Associate Justice Sonia Sotomayor, who was appointed by President Obama, was among those asking questions about standing, saying it’s “counterintuitive” for a state to grant standing to proponents of a ballot initiative because their views are in support of the measure.
Cooper said the California Supreme Court in 2011 ruled that proponents of a ballot initiative like Prop 8 bear a responsibility to defend the measure in court should state officials decline to do so. Otherwise, public officials could effectively veto a measure by declining to defend it.
But Olson, a former U.S. solicitor general under President George W. Bush, disputed the notion that anti-gay groups have standing in the Prop 8 case because they are not elected officials.
“Because you’re not an officer of the State of California, you don’t have a fiduciary duty to the State of California, you’re not bound by the ethical standards of an officer of the State of California to represent the State of California, you could have conflicts of interest,” Olson said. “And as I said, you could be incurring enormous legal fees on behalf of the state when the state hasn’t decided to go that route.”
The issue of standing is seen as crucial because if the court determines that anti-gay groups don’t have standing to defend Prop 8, the ruling of U.S. District Judge Vaughn Walker would remain in place and marriage rights for same-sex couples would likely be restored in California.
Associate Justice Samuel Alito expressed skepticism during the oral arguments that proponents of Prop 8 lack standing to defend their ballot measure, indicating someone should be able to defend the statute if public officials decline to do so.
“In a state that has initiative, the whole process would be defeated if the only people who could defend the statute are the elected public officials,” Alito said. “The whole point … of the initiative process was to allow the people to circumvent public officials about whom they were suspicious.”
Justices known for being conservative hinted at the way they may rule in the case.

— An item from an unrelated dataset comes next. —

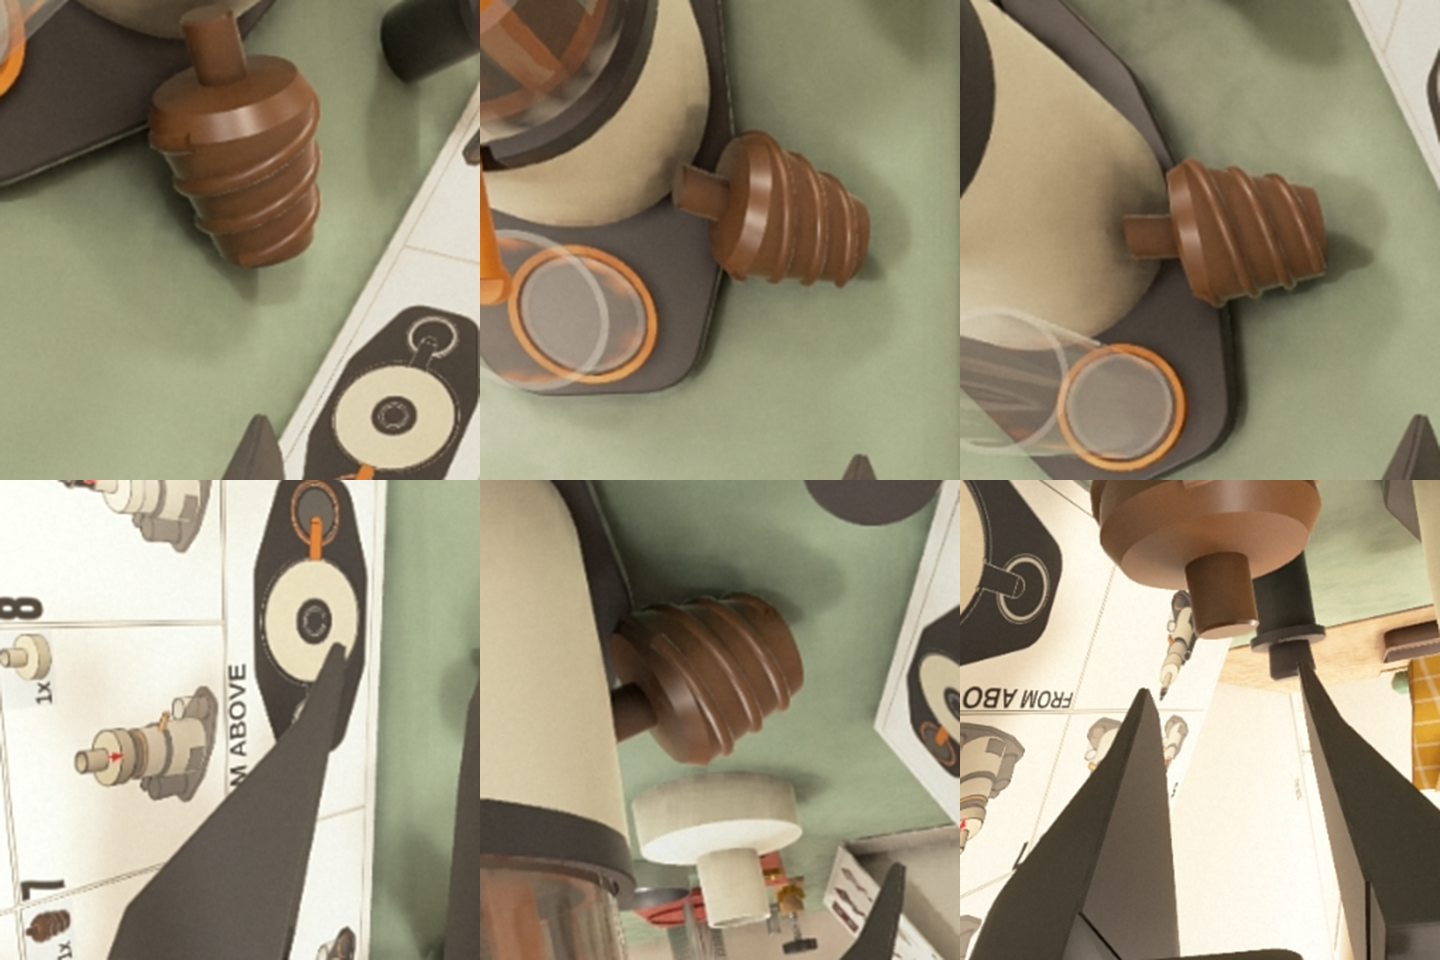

Alito, appointed by former President George W. Bush, cautioned against a ruling in favor of same-sex marriage, which he said is “newer than cell phones and the Internet.”
“There isn’t a lot of data about its effect,” Alito said. “It may turn out to be a good thing. It may turn out not to be a good thing.”
Associate Justice Antonin Scalia said the legalization of same-sex marriage would necessitate the legalization of gay adoption, and sociologists have “considerable disagreements” on whether that causes harm to a child.
“I don’t think we know the answer to that question,” Scalia said.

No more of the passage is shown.